Another said the ramped-up legal work was noticeable but so too was its impact on actually delivering on policy work.

“Way to slow everything down,” they said.

Frustration is being expressed by some over the further ”bureaucratisation of the APS” and the increased influence of lawyers, while others insist such moves are necessary to avoid a repeat of Robodebt.

In response to questions from Region, the Attorney-General’s Department confirmed that legal scrutiny in policy development was being changed and updated across APS agencies.

Some specific initiatives have been a direct result of the Royal Commission into the Robodebt Scheme.

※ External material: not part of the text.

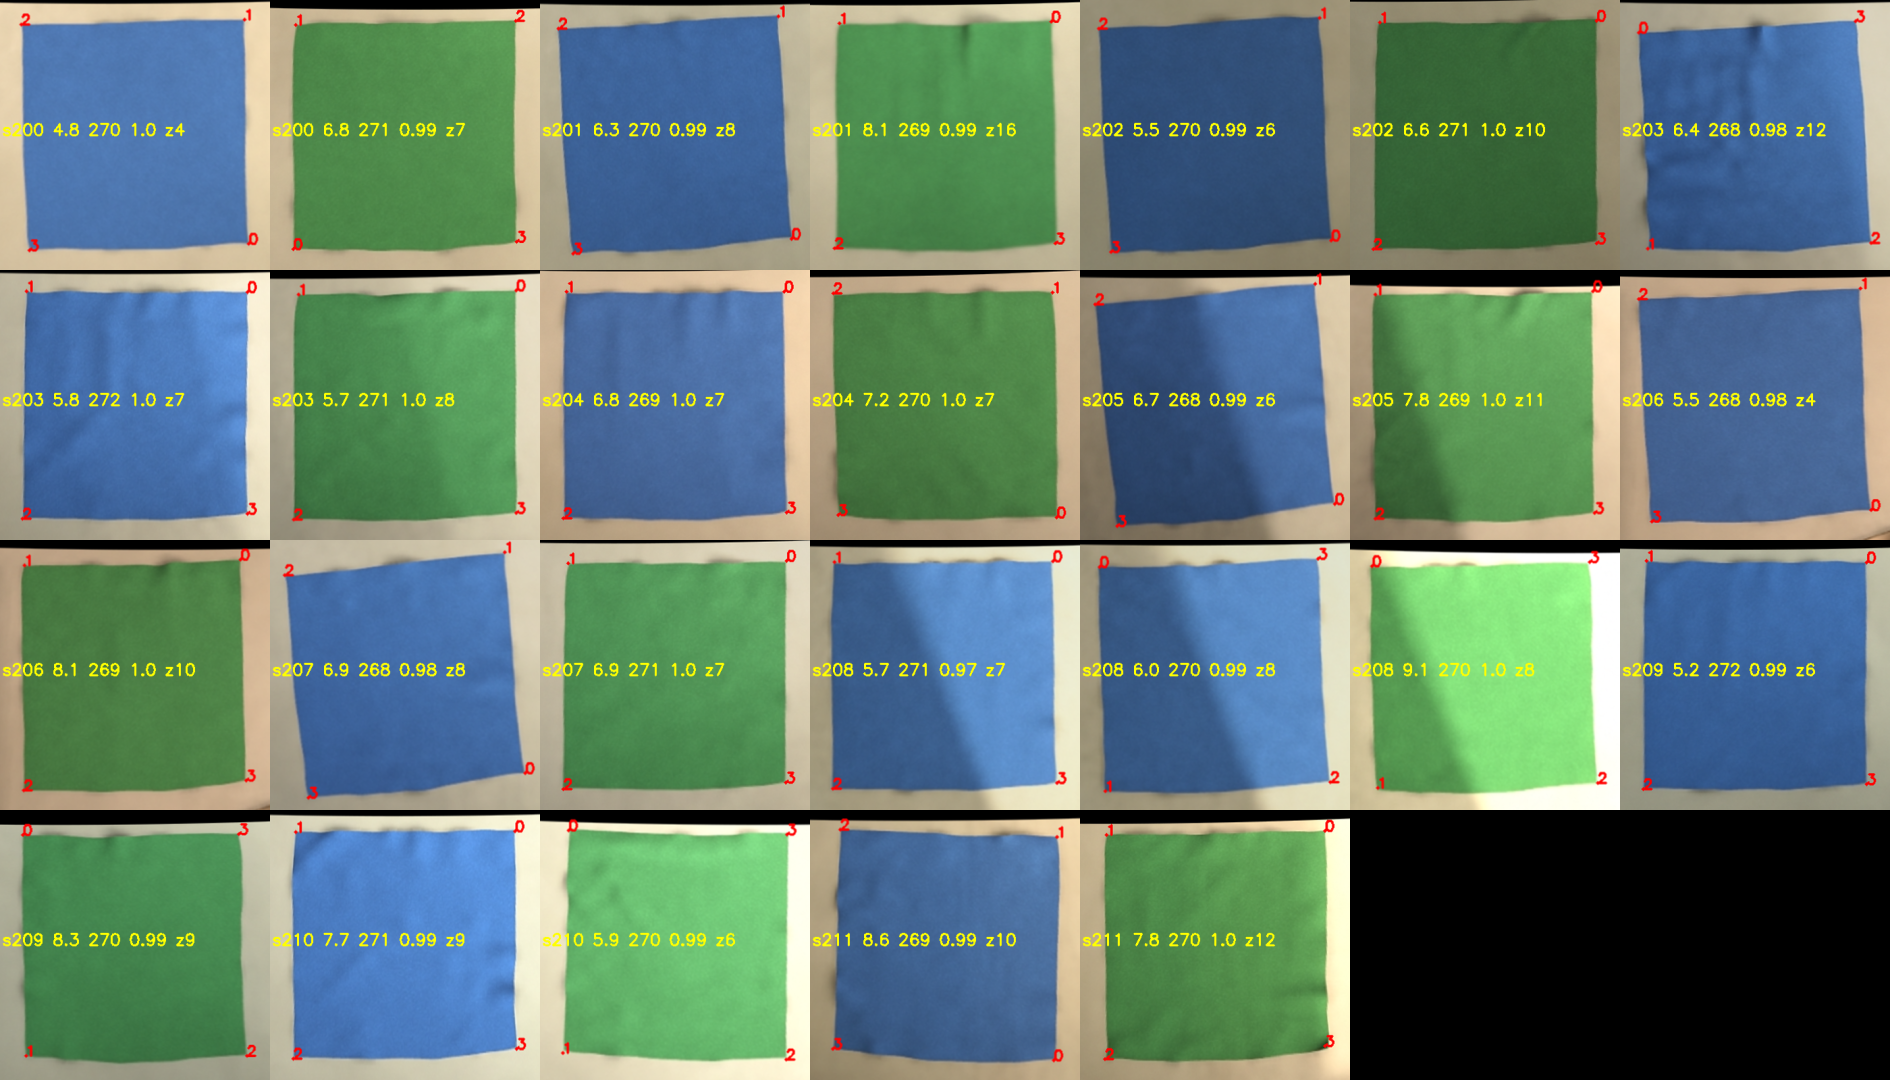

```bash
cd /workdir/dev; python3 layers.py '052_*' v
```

“The government is providing $22.1 million over four years from 2023-24 and $4.8 million ongoing from 2027-28 to support implementation of the royal commission’s recommendations,” the department said in a statement to Region.

”This includes:

  • $2.3 million over four years from 2023-24, and $0.7 million per year ongoing from 2027-28, for the Commonwealth Ombudsman to boost its oversight of government agencies
  • $5.4 million over four years from 2023-24, and $1.7 million ongoing, to re-establish the Administrative Review Council to support better government decision-making (recommendations 20.5 and 23.4)
  • $5.2 million over four years from 2023-24, and $1.1 million ongoing, for the Office of Legal Services Coordination (recommendations 19.7-19.11) to improve the identification and management of legal risk
  • $3.6 million over four years from 2023-24, and $0.9 million ongoing, for the Office of Constitutional Law to improve how legal risk is identified in advice to Cabinet (recommendations 15.1-15.4).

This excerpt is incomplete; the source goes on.